Кроме маркони появилась у Максимова и еще одна пациентка из экипажа. Как-то раз обратилась к нему помощница шеф-повара тетя Аня, пожаловалась, что вот уж месяца два стоять ей все труднее и труднее – в пятку словно иголку вогнали. Боль нестерпимая, а присесть некогда и некуда, работа стоячая. К Юрию Федоровичу, судовому врачу, обращалась, да толку никакого, не помог он ей ничем, сказал, что нужна операция, а на ледоколе какая может быть операция, спишешься на берег, там и прооперируешься, а пока терпи, мол. «Вот мне Толик-маркони присоветовал: ты, Аня, к доктору с „Пионерной“ обратись, всем врачам врач! – говорила повариха. – Я и решилась…».

Никита нагнулся, сжал пятку женщине, та аж вскрикнула от острой боли.

– Здесь, на камбузе, я вас как следует осмотреть не смогу. Сами понимаете, не те условия. Судя по симптомам, у вас пяточная шпора, штука неприятная, но лечить можно, – сказал ей Максимов. – Надо вам ко мне прийти, в лазарет.

– Приду, конечно, приду, только лучше попозже, часиков после десяти вечера. У тебя, Никитушка, когда вахта в лазарете?

Тетя Аня пришла поздно вечером, принесла пирожков горячих – с мясом, с капустой, с картошкой, пачку хорошего английского чая.

– Ну что вы, зачем? – смутился доктор.

– Кушай, кушай, это не с общего стола, я тебе по домашнему испекла, соскучился, поди, по домашней еде.

– Да куда мне столько, гора целая.

– Много – не мало. Горяченьких прямо сейчас поешь с чайком, тепленьких, я вот в полотенце завернула, утречком, да и товарищей твоих угостить тоже хватит.
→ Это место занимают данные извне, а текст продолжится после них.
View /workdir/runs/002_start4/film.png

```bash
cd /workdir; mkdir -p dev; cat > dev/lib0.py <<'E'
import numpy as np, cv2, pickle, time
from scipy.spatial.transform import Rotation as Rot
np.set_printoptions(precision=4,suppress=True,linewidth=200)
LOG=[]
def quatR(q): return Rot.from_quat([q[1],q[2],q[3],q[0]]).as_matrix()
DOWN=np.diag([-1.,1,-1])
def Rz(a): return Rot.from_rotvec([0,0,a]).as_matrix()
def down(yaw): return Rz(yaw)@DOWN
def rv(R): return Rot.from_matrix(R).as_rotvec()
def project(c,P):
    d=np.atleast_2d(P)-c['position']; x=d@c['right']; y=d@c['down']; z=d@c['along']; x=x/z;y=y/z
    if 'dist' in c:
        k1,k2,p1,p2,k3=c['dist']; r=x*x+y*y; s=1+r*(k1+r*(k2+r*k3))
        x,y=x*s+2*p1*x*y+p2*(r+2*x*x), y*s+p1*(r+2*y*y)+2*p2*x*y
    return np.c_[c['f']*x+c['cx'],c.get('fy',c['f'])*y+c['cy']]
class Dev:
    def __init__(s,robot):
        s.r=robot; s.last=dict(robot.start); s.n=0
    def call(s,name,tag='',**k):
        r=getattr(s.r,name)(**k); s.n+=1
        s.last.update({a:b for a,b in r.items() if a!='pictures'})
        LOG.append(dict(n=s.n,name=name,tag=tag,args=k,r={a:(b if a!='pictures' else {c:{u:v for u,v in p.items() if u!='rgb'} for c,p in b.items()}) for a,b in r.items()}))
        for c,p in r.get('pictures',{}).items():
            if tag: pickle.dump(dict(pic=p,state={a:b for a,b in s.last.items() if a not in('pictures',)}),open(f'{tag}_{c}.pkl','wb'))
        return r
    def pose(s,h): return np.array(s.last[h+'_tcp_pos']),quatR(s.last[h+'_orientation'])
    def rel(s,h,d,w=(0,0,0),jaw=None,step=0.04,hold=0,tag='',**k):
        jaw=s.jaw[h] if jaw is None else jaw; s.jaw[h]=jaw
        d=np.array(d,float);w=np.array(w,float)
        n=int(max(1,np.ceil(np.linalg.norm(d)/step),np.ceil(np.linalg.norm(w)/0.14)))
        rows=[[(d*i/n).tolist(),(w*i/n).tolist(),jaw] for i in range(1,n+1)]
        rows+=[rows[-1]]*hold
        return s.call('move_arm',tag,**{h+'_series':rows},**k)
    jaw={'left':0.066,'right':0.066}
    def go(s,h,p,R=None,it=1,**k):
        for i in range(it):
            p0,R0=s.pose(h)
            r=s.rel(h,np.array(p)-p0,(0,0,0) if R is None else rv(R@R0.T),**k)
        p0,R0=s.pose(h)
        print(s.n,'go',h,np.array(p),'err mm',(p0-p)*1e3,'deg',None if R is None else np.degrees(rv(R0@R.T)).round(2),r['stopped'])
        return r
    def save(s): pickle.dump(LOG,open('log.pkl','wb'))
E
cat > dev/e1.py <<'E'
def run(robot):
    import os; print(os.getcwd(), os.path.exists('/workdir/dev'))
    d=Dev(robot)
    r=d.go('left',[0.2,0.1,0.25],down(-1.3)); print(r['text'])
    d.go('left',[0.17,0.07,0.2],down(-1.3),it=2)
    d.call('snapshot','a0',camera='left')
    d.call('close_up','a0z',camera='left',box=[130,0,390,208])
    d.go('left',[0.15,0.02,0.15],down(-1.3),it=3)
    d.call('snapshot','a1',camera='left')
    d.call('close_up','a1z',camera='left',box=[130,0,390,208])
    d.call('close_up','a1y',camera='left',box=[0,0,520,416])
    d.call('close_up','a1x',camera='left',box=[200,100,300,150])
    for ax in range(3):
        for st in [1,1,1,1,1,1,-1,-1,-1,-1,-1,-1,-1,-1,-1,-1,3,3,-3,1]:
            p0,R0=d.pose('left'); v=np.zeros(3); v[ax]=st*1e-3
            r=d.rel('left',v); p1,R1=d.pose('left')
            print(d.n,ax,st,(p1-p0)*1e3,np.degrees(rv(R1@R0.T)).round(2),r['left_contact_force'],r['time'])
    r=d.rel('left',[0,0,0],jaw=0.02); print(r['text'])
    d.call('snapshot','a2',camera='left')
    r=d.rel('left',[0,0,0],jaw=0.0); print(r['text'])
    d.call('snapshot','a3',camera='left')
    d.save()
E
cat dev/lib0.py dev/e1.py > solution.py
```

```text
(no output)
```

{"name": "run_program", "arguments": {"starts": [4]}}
Сделал ей обезболивающий укол. Тетя Аня радовалась, как ребенок – боль ушла. Но Никита понимал – это ненадолго. Следующее письмо отправил не Варе, а деду своему – профессору Максимову, просил у него совета. Через день профессор прислал внуку ответ с подробнейшими рекомендациями. Прочитал их Никита и пригорюнился. Видно, дед и малейшего представления не имел о судовом лазарете. То, что он рекомендовал, осуществимо было лишь в классной клинике, но не здесь, где экономили на каждой ампуле новокаина, а уж дорогих эффективных препаратов сроду не водилось. Считалось, что раз прошел медкомиссию, значит, в рейс идешь здоровым. Кое-что, конечно, сделать ему удалось, хоть и предупредил женщину, что после рейса надо обратиться к серьезному врачу и даже написал ей рекомендательное письмо к деду.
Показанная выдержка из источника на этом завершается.